Tuesday, 8 July 2025

Doctor Who: Season 8

The Doctor's exile on Earth continues, to his consternation. A new threat arises with the arrival of the Master, a fellow renegade Time Lord but one who bends his skills towards conquest and destruction. UNIT, the Doctor, and new assistant Jo Grant have to take on the Master in a series of battles with the fate of Earth hanging in the balance.
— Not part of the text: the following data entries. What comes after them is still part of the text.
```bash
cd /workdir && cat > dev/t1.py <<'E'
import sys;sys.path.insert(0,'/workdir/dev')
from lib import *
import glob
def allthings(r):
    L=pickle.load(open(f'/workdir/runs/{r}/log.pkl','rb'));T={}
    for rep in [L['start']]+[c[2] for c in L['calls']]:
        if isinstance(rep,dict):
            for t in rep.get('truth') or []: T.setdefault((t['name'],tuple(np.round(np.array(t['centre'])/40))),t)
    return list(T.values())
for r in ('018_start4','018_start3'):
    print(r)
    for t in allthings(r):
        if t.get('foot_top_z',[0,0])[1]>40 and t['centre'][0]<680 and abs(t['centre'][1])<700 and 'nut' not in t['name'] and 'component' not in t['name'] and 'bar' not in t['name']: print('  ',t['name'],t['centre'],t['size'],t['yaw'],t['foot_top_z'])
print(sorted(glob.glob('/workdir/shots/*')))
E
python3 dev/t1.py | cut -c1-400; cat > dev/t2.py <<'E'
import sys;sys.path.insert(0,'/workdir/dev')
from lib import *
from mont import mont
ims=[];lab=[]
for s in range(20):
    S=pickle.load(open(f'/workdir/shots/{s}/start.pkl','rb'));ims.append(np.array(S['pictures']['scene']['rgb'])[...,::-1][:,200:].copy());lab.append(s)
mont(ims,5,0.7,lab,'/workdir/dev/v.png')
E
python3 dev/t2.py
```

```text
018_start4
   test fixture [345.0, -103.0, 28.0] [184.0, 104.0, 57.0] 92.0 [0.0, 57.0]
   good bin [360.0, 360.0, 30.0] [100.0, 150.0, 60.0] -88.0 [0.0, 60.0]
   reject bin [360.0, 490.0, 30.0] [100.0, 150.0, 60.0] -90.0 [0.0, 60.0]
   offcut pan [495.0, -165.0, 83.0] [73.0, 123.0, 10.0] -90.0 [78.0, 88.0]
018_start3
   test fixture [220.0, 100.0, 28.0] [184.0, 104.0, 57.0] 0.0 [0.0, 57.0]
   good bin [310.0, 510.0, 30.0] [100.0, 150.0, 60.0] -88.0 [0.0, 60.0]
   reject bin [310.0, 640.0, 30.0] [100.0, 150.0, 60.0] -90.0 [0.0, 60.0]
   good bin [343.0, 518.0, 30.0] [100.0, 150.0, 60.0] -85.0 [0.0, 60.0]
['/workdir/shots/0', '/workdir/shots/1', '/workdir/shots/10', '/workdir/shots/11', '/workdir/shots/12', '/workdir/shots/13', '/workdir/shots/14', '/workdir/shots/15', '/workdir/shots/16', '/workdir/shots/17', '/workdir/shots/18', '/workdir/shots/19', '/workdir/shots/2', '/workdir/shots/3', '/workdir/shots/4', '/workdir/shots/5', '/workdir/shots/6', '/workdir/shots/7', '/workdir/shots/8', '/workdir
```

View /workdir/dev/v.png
The seventh season of Doctor Who saw an improvement in the show's fortunes, which had been looking dicey as the 1960s came to an end. The show moved into full colour with a new Doctor, a new companion and a whole new paradigm, along with more action, explosions, stunts and gadgets. Season 8, airing in 1971, saw the production team refusing to rest on their laurels and changed things up again, though a bit more modestly this time around. They decided to make five stories rather than four, meaning they could drop the episode count per serial. The three seven-part stories in Season 7 were a bit on the long side. Season 8 would instead have two four-parters, two-six parters and, splitting the difference, a five-parter.

The decision was also made, for the very first time in Doctor Who history but certainly not the last, to have a season-spanning arc, revolving around a new Time Lord nemesis called the Master. The Doctor had previously - twice! - faced off against an antagonistic Time Lord called the Monk (in Season 2's The Time Meddler and Season 3's The Daleks' Master Plan) but the feeling was that he was more of a bumbling comedy foe than a serious threat. The Master was conceived of as a Moriarty to the Doctor's Sherlock Holmes, his direct nemesis and counterpart on the side of evil. Not only was the decision made to introduce the Master, but to have him in every story of the season, with a loose linking storyline with the Doctor trying to capture his foe whilst he in turn is trying to escape Earth (after the Doctor inadvertently traps him there in the first story of the season). Roger Delgado plays the Master with absolute charm and relish, and sparks off Jon Pertwee most excellently.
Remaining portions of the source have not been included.